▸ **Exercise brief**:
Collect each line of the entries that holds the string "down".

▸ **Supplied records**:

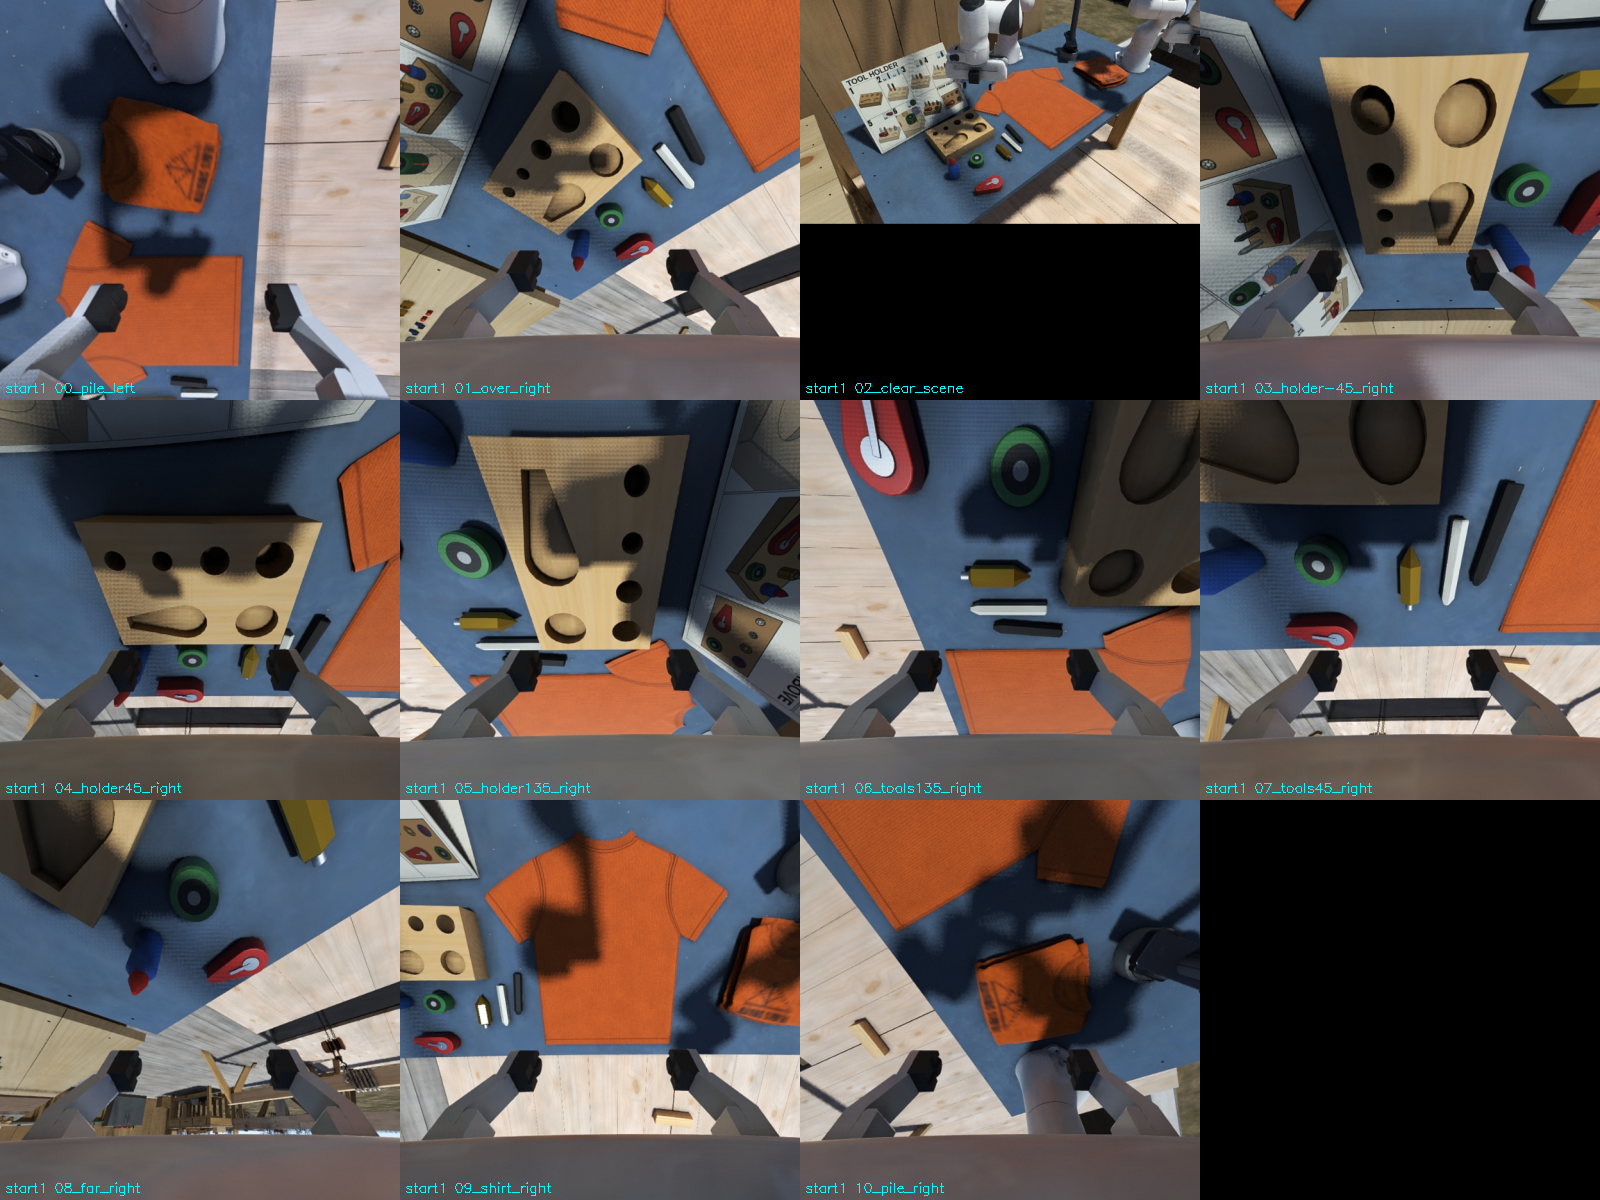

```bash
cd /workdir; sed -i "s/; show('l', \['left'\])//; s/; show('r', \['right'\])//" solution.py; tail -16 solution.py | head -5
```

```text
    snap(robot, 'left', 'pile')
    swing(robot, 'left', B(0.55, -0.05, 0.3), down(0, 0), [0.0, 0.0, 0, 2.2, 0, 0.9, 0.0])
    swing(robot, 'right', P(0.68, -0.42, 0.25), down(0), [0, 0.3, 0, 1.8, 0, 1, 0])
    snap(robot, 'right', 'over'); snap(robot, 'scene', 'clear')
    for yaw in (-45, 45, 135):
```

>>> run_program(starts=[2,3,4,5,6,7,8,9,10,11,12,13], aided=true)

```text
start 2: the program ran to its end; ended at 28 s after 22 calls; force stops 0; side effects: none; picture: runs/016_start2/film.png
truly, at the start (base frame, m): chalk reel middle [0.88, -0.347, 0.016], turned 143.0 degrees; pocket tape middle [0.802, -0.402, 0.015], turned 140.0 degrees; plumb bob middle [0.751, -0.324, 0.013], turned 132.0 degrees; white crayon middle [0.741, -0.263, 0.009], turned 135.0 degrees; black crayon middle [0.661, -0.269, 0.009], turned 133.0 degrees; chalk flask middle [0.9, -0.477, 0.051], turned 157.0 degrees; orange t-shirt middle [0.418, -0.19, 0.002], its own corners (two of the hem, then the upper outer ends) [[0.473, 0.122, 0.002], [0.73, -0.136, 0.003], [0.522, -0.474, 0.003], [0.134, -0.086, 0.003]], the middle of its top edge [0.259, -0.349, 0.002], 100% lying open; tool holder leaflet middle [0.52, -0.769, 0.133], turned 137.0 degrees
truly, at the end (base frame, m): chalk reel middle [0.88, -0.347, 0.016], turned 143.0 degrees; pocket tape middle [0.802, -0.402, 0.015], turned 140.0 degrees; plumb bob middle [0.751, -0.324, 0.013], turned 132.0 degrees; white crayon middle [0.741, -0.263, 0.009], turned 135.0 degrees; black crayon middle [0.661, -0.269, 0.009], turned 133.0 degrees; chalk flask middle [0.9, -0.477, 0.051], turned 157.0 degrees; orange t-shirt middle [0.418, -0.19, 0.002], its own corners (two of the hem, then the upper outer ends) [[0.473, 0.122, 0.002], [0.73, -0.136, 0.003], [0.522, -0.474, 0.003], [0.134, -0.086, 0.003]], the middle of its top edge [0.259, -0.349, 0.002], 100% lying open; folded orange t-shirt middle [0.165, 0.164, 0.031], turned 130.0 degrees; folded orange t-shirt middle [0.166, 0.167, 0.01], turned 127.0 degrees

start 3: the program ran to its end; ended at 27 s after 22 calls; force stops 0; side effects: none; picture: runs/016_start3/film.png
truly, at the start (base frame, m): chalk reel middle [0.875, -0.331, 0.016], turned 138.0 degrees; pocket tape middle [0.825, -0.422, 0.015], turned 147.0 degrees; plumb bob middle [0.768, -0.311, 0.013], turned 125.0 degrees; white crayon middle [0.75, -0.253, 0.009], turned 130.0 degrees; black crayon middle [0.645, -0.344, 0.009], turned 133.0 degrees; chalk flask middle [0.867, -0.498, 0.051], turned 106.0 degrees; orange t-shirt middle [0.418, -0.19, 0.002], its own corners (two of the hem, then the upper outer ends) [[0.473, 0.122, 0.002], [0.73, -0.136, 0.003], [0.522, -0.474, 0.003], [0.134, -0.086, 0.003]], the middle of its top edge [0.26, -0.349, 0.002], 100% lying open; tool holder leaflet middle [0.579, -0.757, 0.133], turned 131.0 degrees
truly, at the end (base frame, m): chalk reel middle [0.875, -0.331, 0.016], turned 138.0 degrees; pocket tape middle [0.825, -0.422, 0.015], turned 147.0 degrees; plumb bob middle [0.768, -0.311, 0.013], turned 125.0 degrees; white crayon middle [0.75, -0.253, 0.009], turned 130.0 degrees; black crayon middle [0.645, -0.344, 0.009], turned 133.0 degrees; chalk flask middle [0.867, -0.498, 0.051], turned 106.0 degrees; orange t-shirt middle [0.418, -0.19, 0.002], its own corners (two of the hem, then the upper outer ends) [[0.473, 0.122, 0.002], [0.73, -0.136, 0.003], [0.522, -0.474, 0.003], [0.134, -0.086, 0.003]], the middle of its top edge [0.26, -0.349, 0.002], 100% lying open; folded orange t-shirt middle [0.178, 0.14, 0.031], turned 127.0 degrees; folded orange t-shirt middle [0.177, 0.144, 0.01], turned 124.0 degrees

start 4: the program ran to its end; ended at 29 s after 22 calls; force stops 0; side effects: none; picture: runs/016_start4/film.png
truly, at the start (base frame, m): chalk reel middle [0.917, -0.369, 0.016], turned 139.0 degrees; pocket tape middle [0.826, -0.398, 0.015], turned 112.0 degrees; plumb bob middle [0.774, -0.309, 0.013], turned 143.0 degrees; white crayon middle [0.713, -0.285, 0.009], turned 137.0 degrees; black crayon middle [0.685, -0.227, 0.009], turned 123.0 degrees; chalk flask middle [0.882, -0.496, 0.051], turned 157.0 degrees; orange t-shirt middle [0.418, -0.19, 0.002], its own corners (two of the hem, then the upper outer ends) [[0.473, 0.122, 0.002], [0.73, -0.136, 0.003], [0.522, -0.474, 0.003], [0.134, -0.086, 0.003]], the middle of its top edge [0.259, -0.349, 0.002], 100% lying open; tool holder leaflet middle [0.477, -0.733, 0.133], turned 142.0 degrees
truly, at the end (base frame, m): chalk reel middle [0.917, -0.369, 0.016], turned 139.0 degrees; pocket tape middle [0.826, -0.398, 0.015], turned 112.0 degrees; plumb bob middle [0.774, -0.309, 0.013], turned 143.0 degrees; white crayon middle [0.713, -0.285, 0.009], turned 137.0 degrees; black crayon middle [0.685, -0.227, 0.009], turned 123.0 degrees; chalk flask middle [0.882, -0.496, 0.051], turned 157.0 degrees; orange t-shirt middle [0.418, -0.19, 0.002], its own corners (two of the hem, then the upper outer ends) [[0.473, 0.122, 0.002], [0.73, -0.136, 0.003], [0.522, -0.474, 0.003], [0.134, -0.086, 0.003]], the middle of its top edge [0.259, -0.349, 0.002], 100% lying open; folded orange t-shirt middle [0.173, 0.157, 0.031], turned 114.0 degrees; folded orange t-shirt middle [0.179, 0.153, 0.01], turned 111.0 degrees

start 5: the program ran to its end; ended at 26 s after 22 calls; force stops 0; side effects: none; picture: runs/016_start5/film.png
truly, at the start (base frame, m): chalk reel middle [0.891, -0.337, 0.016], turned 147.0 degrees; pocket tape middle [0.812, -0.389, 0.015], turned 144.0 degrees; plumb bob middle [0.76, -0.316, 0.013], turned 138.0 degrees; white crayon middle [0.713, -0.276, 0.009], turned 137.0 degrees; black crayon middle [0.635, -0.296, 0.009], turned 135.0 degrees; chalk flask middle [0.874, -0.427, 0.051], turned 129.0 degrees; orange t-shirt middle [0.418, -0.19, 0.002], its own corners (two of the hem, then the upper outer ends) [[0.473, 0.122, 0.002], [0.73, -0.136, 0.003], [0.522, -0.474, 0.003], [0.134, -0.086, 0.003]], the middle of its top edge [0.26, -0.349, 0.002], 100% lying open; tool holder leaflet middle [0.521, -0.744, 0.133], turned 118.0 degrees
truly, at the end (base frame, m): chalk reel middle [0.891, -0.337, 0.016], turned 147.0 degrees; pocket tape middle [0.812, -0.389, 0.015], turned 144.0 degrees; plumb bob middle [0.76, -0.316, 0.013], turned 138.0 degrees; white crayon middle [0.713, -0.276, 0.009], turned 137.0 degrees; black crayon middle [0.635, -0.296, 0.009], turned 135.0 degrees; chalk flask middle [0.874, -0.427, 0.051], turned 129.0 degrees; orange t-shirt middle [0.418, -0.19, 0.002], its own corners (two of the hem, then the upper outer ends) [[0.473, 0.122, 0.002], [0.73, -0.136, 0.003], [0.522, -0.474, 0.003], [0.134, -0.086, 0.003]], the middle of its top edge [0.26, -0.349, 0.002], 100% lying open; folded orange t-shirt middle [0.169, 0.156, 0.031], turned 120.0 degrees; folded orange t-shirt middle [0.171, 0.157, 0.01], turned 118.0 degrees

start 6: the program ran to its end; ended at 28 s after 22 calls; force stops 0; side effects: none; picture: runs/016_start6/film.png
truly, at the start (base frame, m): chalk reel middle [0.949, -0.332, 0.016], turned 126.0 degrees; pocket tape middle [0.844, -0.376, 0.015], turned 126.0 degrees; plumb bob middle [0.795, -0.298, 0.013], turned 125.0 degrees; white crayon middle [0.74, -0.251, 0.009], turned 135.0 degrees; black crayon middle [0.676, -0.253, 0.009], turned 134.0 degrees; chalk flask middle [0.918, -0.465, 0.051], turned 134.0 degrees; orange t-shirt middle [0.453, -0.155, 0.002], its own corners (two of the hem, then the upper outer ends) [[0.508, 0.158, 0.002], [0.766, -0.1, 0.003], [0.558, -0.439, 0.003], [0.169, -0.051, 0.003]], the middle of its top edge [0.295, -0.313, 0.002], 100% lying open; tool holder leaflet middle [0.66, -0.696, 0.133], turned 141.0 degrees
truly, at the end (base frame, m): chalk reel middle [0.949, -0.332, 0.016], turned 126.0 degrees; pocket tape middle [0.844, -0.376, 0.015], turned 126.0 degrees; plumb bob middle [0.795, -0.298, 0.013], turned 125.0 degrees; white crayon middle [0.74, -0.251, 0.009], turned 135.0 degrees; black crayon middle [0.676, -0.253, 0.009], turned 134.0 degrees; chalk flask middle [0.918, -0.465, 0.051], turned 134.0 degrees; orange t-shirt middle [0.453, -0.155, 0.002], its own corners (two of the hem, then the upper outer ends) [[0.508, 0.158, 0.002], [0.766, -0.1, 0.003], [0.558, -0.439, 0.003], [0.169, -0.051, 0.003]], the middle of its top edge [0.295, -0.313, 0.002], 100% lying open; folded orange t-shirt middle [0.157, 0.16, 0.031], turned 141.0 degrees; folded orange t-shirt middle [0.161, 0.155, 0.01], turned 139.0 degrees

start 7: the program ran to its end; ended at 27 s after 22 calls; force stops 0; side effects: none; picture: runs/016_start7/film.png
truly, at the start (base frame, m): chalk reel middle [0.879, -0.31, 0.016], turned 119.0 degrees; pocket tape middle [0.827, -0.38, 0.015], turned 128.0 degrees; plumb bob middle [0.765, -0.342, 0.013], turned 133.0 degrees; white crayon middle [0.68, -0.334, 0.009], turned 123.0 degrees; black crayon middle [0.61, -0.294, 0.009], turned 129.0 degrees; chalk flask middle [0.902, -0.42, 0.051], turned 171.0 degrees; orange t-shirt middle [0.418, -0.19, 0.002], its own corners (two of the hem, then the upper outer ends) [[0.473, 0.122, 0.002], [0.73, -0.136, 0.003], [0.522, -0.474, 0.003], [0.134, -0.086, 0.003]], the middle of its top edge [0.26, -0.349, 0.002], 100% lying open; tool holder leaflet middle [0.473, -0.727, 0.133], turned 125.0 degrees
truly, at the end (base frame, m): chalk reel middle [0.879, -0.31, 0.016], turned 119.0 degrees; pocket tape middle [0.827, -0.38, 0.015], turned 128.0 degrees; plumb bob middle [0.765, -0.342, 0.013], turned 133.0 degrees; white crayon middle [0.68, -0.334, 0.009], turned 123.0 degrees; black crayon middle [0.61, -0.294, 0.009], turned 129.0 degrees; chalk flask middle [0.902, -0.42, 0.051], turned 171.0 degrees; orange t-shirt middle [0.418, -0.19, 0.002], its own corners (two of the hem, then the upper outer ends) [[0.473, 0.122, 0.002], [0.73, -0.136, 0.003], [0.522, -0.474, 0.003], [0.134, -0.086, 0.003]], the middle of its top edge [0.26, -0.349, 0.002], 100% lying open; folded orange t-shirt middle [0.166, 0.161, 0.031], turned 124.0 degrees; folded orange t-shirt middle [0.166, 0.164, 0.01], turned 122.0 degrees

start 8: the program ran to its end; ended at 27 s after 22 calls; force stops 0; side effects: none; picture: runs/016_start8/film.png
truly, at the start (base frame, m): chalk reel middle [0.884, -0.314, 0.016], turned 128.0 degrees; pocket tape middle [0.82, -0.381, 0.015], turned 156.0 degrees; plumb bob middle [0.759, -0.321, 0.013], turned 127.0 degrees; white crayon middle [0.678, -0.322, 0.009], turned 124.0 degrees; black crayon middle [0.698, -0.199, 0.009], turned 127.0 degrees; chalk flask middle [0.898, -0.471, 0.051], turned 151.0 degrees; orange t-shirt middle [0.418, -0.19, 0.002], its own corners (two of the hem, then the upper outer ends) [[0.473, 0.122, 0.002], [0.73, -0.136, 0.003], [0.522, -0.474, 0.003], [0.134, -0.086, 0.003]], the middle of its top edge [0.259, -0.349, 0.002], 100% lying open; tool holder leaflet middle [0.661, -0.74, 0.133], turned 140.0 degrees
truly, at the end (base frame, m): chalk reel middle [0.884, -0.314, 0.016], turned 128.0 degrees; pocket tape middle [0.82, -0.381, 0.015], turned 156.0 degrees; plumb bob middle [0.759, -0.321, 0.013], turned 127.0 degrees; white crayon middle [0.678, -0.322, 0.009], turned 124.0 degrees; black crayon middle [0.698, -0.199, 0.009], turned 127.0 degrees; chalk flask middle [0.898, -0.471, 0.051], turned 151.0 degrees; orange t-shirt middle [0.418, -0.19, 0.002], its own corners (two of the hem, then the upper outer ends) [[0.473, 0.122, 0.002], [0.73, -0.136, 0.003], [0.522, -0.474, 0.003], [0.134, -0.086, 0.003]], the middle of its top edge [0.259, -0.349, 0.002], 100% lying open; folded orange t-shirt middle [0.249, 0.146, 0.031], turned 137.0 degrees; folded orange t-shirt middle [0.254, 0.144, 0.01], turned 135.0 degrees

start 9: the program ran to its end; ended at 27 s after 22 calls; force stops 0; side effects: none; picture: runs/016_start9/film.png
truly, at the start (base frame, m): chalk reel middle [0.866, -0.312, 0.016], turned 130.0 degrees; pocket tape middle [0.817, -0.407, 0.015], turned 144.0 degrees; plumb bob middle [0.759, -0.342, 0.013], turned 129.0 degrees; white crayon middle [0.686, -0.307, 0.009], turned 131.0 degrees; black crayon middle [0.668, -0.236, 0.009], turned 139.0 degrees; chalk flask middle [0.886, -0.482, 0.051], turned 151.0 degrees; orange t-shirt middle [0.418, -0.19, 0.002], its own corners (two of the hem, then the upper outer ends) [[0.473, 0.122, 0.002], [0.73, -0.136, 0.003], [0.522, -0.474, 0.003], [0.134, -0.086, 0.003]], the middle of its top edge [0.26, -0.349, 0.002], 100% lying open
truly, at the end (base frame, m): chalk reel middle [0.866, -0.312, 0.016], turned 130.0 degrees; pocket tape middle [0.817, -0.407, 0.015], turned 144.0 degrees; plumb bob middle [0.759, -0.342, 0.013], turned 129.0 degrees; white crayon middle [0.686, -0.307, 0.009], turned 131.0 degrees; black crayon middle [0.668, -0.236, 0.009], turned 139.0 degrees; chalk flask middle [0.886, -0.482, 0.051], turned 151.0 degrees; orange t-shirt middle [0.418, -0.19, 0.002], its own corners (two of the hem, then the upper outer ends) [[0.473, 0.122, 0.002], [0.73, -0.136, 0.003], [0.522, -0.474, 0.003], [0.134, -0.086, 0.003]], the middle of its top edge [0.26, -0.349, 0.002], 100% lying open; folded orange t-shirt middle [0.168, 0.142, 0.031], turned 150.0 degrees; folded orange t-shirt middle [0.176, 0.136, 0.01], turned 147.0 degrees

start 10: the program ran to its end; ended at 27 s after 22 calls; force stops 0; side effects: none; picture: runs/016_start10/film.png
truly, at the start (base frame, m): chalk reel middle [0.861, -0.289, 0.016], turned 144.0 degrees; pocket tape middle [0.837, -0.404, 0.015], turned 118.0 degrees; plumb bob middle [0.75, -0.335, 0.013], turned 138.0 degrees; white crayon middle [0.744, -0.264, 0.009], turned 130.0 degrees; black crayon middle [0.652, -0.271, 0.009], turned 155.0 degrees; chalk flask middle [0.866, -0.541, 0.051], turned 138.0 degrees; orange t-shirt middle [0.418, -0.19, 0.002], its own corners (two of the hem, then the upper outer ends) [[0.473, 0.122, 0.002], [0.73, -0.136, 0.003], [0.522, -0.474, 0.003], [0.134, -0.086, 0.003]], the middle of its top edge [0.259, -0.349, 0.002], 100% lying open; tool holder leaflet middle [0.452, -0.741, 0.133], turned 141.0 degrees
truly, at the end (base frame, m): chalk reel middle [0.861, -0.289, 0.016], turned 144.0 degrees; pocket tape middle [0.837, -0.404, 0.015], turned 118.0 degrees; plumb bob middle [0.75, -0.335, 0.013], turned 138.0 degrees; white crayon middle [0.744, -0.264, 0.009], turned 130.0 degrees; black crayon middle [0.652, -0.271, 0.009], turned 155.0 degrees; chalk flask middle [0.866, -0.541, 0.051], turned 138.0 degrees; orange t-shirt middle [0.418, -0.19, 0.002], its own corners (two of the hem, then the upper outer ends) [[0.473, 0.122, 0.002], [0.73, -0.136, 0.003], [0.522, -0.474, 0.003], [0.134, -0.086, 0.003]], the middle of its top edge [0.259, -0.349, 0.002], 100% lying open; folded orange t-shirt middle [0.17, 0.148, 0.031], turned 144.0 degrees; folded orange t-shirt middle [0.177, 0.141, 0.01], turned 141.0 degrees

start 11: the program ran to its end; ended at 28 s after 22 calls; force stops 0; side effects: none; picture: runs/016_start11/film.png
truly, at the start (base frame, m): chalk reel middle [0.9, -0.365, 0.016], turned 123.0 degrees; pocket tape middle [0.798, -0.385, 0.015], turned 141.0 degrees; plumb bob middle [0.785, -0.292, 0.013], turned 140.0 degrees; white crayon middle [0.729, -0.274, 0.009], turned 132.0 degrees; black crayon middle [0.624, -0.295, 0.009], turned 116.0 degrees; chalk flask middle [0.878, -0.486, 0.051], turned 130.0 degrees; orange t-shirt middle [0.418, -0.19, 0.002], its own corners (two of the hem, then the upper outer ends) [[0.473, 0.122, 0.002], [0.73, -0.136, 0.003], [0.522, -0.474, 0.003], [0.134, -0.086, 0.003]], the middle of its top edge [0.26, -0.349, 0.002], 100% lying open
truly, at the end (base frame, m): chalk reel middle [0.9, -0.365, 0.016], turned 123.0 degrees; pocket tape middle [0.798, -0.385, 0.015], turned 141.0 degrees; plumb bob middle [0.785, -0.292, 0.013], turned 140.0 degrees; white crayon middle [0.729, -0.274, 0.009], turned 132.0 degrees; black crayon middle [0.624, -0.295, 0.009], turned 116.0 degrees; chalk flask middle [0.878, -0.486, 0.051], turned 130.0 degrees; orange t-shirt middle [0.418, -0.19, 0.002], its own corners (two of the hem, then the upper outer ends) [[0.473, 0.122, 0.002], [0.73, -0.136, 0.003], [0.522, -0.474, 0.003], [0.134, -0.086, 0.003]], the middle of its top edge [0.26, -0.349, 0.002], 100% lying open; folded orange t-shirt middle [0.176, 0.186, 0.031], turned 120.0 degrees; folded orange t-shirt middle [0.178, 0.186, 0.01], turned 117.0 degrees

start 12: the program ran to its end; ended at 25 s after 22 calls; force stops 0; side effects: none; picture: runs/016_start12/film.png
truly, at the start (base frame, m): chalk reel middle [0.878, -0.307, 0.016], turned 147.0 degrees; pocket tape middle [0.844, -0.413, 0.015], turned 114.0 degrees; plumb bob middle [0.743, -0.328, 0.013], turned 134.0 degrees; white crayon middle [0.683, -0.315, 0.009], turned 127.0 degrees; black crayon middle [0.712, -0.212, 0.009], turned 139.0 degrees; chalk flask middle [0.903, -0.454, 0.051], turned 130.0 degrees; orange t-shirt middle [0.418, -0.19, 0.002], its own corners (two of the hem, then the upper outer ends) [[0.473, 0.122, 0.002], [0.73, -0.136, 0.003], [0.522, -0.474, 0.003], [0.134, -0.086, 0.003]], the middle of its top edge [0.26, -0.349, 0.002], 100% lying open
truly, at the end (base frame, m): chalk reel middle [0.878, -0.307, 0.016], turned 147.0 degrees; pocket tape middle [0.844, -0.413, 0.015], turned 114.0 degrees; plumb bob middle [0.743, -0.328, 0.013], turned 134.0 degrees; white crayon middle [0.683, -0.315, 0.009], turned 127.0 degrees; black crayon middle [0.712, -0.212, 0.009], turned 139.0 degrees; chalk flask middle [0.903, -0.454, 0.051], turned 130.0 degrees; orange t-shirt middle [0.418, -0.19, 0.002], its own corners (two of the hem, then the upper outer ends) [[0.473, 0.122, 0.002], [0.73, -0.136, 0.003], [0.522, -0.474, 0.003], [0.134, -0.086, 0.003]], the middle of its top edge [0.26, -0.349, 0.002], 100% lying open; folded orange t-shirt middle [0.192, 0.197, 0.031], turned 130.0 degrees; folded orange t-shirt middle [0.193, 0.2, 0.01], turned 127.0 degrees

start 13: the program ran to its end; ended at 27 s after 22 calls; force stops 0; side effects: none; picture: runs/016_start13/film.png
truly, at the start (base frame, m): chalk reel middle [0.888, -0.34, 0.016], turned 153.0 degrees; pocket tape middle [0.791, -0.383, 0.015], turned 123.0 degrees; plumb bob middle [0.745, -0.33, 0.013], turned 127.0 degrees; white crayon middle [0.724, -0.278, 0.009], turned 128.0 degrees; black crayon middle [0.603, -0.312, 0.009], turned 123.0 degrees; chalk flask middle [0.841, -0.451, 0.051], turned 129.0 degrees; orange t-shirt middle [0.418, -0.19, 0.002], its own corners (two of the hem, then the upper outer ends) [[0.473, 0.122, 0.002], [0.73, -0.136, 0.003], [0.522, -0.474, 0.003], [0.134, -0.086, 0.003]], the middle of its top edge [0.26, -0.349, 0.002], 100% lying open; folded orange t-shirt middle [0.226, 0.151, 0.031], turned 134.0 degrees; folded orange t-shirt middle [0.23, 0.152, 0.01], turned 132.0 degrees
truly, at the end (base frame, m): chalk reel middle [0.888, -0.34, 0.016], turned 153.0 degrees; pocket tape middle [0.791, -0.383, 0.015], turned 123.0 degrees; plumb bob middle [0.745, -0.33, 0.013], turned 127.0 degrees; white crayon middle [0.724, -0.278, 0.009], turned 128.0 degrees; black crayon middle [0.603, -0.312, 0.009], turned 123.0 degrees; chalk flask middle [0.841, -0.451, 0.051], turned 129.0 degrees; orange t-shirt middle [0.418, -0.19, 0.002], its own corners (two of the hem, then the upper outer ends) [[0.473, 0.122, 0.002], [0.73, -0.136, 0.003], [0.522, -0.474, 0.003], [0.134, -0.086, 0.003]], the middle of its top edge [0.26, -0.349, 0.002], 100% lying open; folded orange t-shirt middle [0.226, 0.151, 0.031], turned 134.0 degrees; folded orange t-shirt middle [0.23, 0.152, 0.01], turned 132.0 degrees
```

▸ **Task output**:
    swing(robot, 'left', B(0.55, -0.05, 0.3), down(0, 0), [0.0, 0.0, 0, 2.2, 0, 0.9, 0.0])
    swing(robot, 'right', P(0.68, -0.42, 0.25), down(0), [0, 0.3, 0, 1.8, 0, 1, 0])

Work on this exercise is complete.